The artists selected for this exhibition use color as the subject or subtext of their work, each exploring color tactilely, symbolically to define space as well as physical presence, or formally to create the illusion of space. From a variety of media and artistic practices, viewers are provided multiple entry points to consider artists’ choices. Exhibiting artists include: Diane Ayott, Carlos Jiménez Cahua, Catherine Evans, Masako Kamiya, Catherine Kehoe, Keira Kotler, Paul McMullan, Laura Moriarty, Lynn Richardson, Victor Schrager, Nancy Murphy Spicer, Matt Rich and Bill Thompson, who is also the Featured Artists at this year’s Artrageous!29 Auction Party on March 28, 2015. Learn more at auction.montserrat.edu.

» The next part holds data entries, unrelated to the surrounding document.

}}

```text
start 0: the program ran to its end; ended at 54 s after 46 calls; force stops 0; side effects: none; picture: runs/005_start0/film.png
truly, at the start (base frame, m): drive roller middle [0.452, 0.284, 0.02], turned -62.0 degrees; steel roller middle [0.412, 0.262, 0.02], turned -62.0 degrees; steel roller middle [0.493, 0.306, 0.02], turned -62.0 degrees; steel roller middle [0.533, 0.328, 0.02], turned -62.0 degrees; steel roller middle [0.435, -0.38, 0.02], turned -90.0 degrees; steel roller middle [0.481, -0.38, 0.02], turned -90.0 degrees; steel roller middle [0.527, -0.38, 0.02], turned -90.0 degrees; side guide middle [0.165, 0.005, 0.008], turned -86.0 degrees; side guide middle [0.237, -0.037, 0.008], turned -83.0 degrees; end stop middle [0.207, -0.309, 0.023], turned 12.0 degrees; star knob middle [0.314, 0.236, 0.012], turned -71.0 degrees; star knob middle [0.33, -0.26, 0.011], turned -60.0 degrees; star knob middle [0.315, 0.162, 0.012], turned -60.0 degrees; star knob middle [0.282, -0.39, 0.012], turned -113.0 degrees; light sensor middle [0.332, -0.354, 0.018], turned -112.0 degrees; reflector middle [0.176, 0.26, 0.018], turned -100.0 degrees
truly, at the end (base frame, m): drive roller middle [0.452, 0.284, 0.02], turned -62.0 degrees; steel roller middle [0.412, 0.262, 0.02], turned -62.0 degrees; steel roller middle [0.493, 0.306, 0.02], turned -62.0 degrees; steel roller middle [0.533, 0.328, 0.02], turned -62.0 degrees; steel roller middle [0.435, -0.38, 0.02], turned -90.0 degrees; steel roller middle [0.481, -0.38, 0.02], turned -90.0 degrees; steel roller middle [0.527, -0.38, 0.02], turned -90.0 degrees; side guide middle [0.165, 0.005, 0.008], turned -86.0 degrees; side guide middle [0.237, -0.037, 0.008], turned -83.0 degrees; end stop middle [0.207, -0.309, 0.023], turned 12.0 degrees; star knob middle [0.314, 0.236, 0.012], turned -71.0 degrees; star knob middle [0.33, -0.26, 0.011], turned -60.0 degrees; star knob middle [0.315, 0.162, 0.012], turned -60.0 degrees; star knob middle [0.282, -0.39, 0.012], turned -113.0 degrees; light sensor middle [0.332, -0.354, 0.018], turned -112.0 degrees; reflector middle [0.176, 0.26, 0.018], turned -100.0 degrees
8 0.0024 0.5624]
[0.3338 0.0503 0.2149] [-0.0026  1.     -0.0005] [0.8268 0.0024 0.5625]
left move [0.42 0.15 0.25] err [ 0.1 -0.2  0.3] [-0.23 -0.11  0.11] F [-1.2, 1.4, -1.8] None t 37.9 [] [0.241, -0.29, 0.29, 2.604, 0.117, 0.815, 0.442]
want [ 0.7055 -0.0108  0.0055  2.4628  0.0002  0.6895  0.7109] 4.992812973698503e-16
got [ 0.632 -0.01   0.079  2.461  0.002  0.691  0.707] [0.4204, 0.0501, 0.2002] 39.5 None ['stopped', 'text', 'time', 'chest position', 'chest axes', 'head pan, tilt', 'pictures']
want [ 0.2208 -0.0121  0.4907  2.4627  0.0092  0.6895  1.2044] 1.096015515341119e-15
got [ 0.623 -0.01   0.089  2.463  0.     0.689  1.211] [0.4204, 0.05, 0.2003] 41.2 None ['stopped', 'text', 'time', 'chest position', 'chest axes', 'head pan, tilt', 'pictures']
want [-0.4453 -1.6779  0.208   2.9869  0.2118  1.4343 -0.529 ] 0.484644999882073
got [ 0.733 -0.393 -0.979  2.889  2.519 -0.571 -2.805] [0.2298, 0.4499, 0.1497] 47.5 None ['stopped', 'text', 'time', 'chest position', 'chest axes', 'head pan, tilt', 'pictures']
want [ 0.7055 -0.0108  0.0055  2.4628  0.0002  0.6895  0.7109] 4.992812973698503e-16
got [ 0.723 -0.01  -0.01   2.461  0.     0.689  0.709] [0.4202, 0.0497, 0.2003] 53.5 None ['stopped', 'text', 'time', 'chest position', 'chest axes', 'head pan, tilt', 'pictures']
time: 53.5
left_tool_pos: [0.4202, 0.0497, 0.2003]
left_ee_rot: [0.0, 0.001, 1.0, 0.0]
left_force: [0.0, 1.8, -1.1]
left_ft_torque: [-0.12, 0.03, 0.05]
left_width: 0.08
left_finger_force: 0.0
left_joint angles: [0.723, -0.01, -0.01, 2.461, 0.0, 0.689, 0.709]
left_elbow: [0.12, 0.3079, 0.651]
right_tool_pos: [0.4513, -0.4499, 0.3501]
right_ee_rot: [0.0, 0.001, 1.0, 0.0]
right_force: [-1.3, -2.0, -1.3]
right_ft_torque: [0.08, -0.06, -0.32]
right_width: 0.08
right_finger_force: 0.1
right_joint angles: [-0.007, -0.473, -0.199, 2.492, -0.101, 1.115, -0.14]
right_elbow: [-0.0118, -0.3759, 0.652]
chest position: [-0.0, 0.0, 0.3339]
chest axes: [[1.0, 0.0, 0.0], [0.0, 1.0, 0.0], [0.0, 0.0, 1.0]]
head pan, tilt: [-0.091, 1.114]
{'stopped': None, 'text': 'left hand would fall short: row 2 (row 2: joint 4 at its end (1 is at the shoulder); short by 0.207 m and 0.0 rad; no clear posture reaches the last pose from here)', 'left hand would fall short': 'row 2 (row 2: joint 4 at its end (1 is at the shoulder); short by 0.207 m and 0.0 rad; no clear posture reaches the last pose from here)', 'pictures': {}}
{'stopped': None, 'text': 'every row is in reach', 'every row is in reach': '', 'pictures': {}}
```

Top images: (left) Gerda Peterich (1906-1974) , Central Park Strollers, 1939-46, gelatin silver print, 6.375” x 6.375”, Collection of the Museum of Art, UNH, Gift of Ms. Lily Hoffman, 1977.1.61; (right) Nancy Murphy Spicer, Biking In Berlin, 12, 2010, flashe, gouache, collage on guidebook page.

MUSEUM HOURS: Mon, Tue, Wed: 10 am – 4 pm, Thu: 10 am – 8 pm, Sat, Sun: 1 – 5 pm, Closed Fridays & University holidays.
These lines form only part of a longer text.